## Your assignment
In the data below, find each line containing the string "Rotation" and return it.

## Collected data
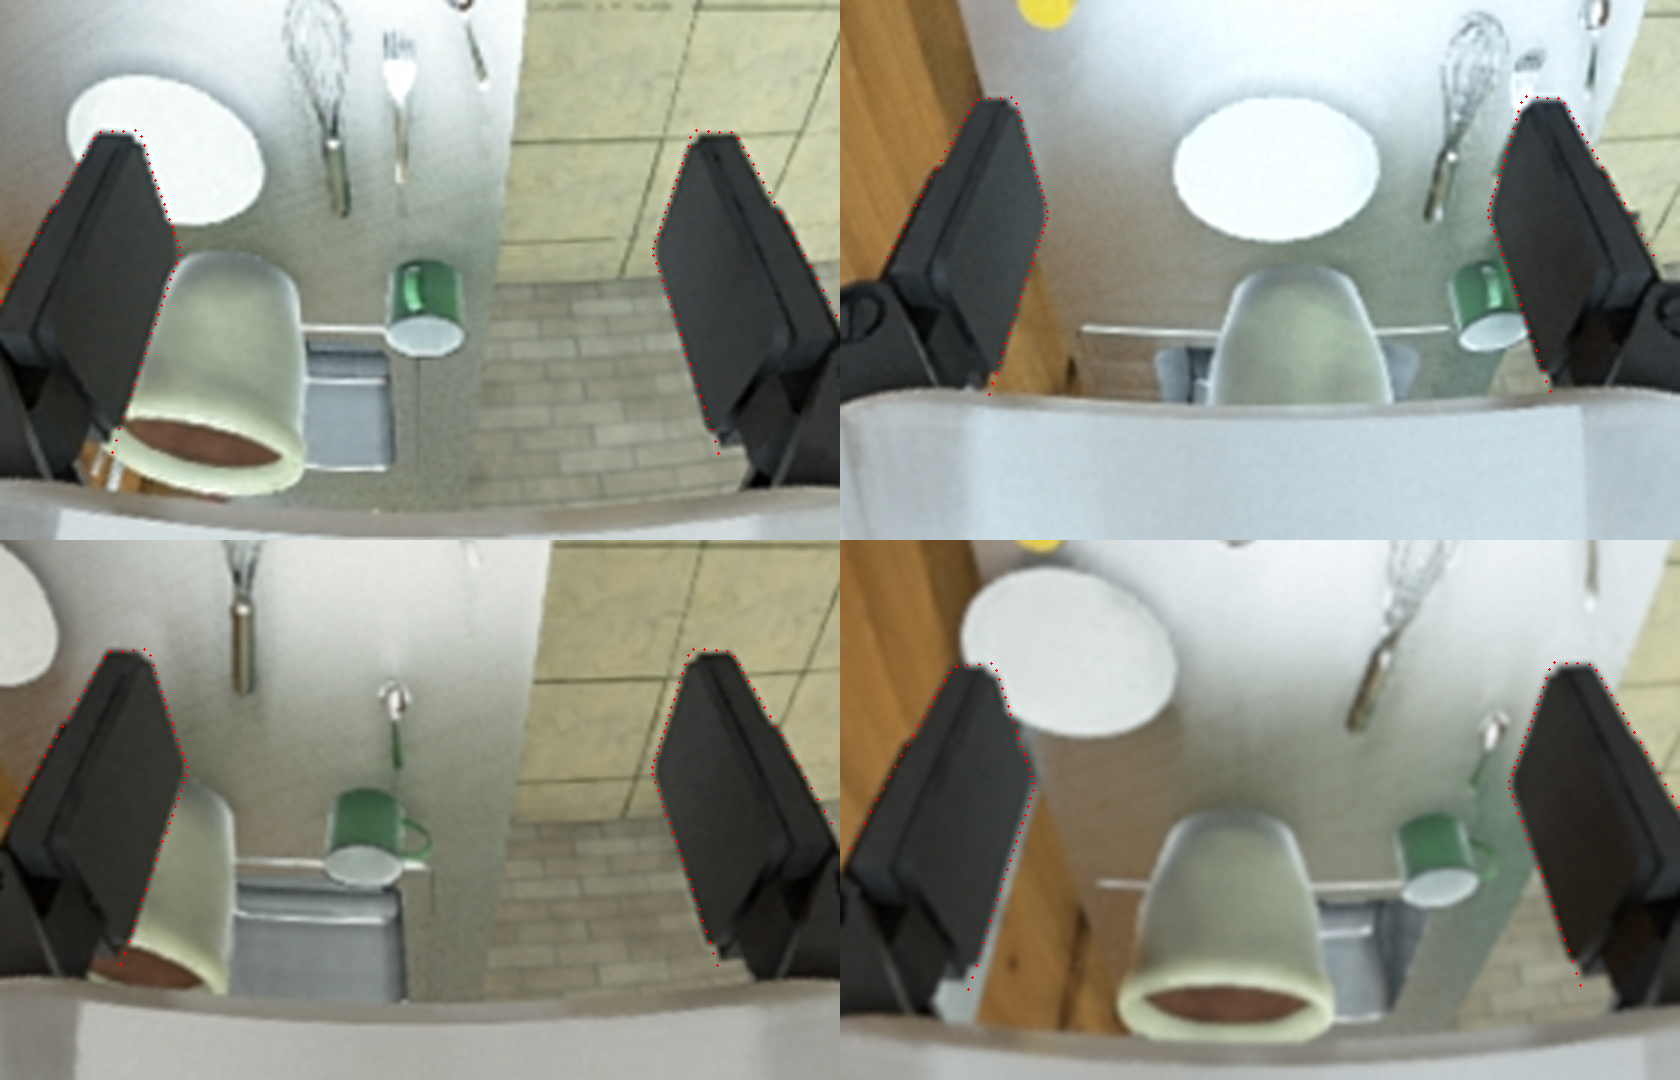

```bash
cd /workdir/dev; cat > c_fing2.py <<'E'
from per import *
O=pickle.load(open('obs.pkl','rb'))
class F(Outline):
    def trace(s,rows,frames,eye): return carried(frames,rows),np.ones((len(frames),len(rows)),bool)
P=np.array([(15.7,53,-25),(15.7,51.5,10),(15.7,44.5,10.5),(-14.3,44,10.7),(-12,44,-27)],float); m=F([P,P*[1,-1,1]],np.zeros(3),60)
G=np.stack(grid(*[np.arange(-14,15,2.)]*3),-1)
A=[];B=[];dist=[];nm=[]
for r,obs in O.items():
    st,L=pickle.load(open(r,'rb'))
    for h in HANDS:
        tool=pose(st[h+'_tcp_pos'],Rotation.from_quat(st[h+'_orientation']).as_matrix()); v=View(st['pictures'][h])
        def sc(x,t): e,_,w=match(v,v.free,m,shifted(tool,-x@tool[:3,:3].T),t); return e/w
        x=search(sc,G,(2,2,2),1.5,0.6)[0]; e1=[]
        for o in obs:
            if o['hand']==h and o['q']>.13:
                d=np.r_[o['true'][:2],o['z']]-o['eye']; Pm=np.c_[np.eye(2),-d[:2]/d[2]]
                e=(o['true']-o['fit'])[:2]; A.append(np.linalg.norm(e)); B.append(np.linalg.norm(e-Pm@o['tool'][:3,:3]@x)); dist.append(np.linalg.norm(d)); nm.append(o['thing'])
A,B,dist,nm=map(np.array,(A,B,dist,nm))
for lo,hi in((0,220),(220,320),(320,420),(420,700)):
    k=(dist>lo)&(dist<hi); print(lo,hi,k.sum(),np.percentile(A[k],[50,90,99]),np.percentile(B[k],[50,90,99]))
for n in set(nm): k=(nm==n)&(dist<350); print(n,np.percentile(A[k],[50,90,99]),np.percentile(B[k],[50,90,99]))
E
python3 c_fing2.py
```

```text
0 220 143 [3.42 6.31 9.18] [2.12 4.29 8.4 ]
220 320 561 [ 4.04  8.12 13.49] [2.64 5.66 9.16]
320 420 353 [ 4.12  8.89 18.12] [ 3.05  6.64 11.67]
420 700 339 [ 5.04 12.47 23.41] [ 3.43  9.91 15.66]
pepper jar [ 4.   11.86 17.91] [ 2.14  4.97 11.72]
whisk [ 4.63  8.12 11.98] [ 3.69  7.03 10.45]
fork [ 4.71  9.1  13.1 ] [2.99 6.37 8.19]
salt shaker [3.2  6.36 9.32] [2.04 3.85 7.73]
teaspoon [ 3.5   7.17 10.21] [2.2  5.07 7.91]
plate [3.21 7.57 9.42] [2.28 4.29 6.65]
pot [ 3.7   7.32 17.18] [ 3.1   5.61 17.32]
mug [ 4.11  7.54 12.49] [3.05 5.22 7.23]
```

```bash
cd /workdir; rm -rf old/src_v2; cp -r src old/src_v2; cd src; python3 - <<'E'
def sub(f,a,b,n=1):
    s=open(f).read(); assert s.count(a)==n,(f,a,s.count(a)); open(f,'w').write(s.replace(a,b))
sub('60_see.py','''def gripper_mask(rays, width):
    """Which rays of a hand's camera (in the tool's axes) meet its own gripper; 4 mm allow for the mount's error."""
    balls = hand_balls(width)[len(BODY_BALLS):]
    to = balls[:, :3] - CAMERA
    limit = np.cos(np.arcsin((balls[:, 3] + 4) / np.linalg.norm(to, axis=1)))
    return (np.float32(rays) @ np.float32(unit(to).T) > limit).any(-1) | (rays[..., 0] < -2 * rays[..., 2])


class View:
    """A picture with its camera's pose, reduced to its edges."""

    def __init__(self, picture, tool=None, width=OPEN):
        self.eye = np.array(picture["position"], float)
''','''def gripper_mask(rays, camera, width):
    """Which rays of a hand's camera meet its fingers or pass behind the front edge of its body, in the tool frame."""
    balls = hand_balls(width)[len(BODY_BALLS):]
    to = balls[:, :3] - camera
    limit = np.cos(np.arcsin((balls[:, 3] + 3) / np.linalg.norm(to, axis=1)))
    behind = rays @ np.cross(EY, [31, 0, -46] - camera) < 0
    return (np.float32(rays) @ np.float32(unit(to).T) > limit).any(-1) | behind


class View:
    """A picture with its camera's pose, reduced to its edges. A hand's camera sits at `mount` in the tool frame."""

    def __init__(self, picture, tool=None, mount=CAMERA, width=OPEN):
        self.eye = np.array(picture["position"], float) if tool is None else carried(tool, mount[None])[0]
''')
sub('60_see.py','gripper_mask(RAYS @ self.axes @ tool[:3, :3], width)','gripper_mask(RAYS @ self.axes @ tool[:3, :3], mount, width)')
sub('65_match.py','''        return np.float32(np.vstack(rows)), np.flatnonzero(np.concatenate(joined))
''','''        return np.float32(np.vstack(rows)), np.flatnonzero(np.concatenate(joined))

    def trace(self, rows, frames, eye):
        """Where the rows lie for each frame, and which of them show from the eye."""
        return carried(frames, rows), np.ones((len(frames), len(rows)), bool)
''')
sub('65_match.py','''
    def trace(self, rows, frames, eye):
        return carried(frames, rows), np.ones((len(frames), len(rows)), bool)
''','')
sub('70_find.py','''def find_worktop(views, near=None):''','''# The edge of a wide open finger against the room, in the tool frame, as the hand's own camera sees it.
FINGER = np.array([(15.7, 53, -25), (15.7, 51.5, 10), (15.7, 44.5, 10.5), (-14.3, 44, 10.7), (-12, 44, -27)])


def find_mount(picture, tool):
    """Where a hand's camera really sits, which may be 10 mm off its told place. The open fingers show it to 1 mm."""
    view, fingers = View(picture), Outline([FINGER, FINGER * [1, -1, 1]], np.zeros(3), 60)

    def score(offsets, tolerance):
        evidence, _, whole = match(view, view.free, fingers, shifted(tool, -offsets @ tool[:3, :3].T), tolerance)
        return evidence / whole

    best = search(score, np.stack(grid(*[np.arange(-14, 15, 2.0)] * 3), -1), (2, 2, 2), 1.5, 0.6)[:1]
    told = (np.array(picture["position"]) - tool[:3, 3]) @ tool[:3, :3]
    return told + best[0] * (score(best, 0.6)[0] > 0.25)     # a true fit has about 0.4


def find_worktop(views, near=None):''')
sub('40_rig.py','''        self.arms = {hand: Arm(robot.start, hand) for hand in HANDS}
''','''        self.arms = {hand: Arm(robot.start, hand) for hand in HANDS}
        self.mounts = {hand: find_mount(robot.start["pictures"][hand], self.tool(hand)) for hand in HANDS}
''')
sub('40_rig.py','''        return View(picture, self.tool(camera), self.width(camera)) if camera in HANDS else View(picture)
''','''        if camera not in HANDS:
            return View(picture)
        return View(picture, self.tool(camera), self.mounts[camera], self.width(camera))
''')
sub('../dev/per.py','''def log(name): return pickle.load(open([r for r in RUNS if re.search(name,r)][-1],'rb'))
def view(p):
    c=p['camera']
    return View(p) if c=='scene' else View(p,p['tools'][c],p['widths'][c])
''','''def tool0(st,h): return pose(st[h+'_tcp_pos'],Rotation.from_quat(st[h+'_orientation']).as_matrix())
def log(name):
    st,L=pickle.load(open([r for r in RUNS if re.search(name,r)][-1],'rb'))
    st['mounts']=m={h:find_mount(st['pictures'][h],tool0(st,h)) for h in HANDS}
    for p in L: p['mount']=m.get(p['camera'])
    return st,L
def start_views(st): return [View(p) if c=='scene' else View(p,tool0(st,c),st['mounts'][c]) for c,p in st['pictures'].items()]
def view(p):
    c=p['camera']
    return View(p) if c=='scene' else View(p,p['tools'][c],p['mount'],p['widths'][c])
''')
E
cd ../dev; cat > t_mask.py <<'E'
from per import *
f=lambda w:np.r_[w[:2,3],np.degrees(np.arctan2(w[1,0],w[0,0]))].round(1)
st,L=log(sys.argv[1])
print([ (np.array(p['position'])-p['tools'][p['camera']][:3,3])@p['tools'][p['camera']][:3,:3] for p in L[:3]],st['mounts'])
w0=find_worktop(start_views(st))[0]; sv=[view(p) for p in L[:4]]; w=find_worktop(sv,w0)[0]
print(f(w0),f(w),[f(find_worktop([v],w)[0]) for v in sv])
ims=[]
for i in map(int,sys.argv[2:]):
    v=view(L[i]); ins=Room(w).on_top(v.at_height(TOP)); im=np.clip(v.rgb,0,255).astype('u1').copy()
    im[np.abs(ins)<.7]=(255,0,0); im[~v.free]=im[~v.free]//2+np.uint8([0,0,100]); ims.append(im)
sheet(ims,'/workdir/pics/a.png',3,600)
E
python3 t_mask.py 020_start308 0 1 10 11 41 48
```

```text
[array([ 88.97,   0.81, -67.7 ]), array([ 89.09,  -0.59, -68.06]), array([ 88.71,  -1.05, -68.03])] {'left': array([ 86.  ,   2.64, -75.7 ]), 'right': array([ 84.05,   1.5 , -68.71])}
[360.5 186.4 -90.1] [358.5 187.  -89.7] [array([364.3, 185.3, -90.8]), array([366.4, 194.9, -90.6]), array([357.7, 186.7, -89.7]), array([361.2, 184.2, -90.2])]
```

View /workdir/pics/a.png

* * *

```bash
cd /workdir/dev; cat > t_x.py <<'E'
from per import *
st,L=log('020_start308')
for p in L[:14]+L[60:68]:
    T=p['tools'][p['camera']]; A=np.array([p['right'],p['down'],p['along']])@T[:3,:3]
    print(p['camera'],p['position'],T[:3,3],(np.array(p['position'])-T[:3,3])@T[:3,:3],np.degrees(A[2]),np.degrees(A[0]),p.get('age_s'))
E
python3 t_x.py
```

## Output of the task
        tool=pose(st[h+'_tcp_pos'],Rotation.from_quat(st[h+'_orientation']).as_matrix()); v=View(st['pictures'][h])
''','''def tool0(st,h): return pose(st[h+'_tcp_pos'],Rotation.from_quat(st[h+'_orientation']).as_matrix())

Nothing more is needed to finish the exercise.